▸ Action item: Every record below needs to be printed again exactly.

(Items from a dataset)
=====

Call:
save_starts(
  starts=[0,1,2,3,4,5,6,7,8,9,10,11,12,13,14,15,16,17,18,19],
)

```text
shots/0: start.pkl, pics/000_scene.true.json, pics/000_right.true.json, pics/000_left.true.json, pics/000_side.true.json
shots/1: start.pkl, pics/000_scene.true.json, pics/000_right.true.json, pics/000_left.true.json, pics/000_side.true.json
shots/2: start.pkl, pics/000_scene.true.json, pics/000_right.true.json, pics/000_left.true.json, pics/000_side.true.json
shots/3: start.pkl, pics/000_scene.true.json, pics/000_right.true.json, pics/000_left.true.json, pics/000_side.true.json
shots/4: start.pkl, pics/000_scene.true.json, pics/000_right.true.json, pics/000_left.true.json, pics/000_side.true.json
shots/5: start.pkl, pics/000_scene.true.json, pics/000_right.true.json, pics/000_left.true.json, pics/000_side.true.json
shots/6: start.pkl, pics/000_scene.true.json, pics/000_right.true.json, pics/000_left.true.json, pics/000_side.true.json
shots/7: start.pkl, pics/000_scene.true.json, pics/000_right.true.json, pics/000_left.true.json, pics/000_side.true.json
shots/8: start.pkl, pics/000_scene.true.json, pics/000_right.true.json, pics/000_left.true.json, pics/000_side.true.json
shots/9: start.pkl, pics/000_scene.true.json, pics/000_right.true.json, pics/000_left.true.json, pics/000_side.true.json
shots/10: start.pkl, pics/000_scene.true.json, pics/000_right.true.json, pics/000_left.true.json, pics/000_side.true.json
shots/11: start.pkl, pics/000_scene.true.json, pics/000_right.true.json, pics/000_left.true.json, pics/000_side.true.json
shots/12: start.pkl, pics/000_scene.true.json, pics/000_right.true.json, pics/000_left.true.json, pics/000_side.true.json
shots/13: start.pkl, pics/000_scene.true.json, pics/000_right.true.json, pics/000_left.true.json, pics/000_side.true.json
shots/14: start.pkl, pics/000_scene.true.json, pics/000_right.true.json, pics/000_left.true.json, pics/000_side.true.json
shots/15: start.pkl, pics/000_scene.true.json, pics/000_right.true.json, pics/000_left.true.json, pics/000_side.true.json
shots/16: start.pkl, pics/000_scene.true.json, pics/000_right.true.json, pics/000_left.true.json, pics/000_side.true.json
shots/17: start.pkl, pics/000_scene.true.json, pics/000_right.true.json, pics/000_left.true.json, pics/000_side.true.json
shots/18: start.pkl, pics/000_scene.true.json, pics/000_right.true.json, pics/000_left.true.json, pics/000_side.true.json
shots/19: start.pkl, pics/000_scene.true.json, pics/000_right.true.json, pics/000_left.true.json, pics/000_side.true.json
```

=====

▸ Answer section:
Call:
save_starts(
  starts=[0,1,2,3,4,5,6,7,8,9,10,11,12,13,14,15,16,17,18,19],
)

```text
shots/0: start.pkl, pics/000_scene.true.json, pics/000_right.true.json, pics/000_left.true.json, pics/000_side.true.json
shots/1: start.pkl, pics/000_scene.true.json, pics/000_right.true.json, pics/000_left.true.json, pics/000_side.true.json
shots/2: start.pkl, pics/000_scene.true.json, pics/000_right.true.json, pics/000_left.true.json, pics/000_side.true.json
shots/3: start.pkl, pics/000_scene.true.json, pics/000_right.true.json, pics/000_left.true.json, pics/000_side.true.json
shots/4: start.pkl, pics/000_scene.true.json, pics/000_right.true.json, pics/000_left.true.json, pics/000_side.true.json
shots/5: start.pkl, pics/000_scene.true.json, pics/000_right.true.json, pics/000_left.true.json, pics/000_side.true.json
shots/6: start.pkl, pics/000_scene.true.json, pics/000_right.true.json, pics/000_left.true.json, pics/000_side.true.json
shots/7: start.pkl, pics/000_scene.true.json, pics/000_right.true.json, pics/000_left.true.json, pics/000_side.true.json
shots/8: start.pkl, pics/000_scene.true.json, pics/000_right.true.json, pics/000_left.true.json, pics/000_side.true.json
shots/9: start.pkl, pics/000_scene.true.json, pics/000_right.true.json, pics/000_left.true.json, pics/000_side.true.json
shots/10: start.pkl, pics/000_scene.true.json, pics/000_right.true.json, pics/000_left.true.json, pics/000_side.true.json
shots/11: start.pkl, pics/000_scene.true.json, pics/000_right.true.json, pics/000_left.true.json, pics/000_side.true.json
shots/12: start.pkl, pics/000_scene.true.json, pics/000_right.true.json, pics/000_left.true.json, pics/000_side.true.json
shots/13: start.pkl, pics/000_scene.true.json, pics/000_right.true.json, pics/000_left.true.json, pics/000_side.true.json
shots/14: start.pkl, pics/000_scene.true.json, pics/000_right.true.json, pics/000_left.true.json, pics/000_side.true.json
shots/15: start.pkl, pics/000_scene.true.json, pics/000_right.true.json, pics/000_left.true.json, pics/000_side.true.json
shots/16: start.pkl, pics/000_scene.true.json, pics/000_right.true.json, pics/000_left.true.json, pics/000_side.true.json
shots/17: start.pkl, pics/000_scene.true.json, pics/000_right.true.json, pics/000_left.true.json, pics/000_side.true.json
shots/18: start.pkl, pics/000_scene.true.json, pics/000_right.true.json, pics/000_left.true.json, pics/000_side.true.json
shots/19: start.pkl, pics/000_scene.true.json, pics/000_right.true.json, pics/000_left.true.json, pics/000_side.true.json
```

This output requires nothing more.